Point-Spread-Function Engineering in MINFLUX: Optimality of Donut and Half-Moon Excitation Patterns
Yan Liu, Jonathan Dong, Juan Augusto Maya, Francisco Balzarotti,, Michael Unser

TL;DR
This paper develops a computational framework to identify optimal excitation patterns in MINFLUX super-resolution microscopy, confirming the donut shape's optimality and discovering new half-moon beam patterns that enhance localization precision.
Contribution
The work introduces a numerical and theoretical method to optimize PSF engineering in MINFLUX, revealing the optimality of donut beams and proposing new half-moon patterns for improved accuracy.
Findings
Donut beam is optimal under shape constraints.
Half-moon beams can double localization precision.

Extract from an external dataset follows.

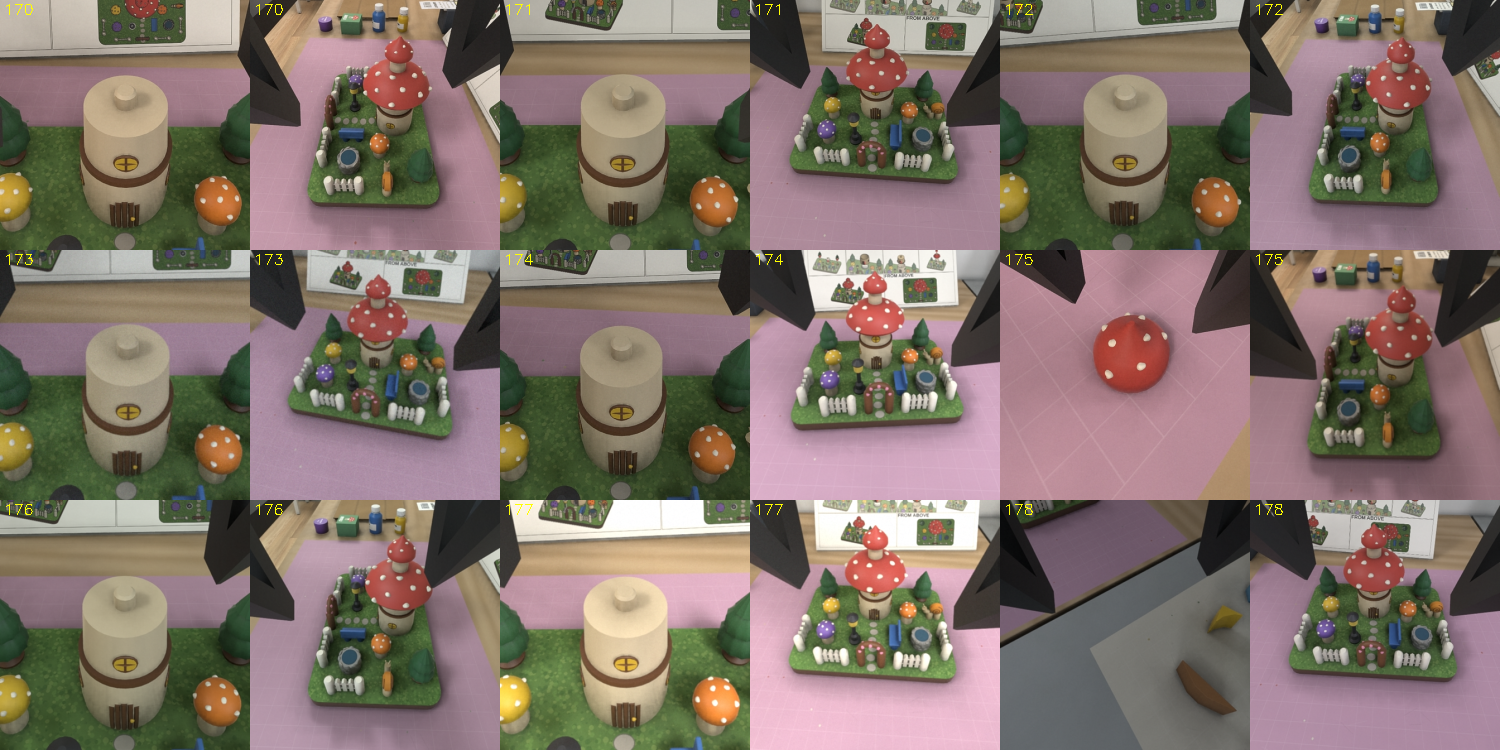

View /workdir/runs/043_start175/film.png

Framework enables efficient search for new beam patterns.
Abstract
Localization microscopy enables imaging with resolutions that surpass the conventional optical diffraction limit. Notably, the MINFLUX method achieves super-resolution by shaping the excitation point-spread function (PSF) to minimize the required photon flux for a given precision. Various beam shapes have recently been proposed to improve localization efficiency, yet their optimality remains an open question. In this work, we deploy a numerical and theoretical framework to determine optimal excitation patterns for MINFLUX. Such a computational approach allows us to search for new beam patterns in a fast and low-cost fashion, and to avoid time-consuming and expensive experimental explorations. We show that the conventional donut beam is a robust optimum when the excitation beams are all constrained to the same shape. Further, our PSF engineering framework yields two pairs of half-moon…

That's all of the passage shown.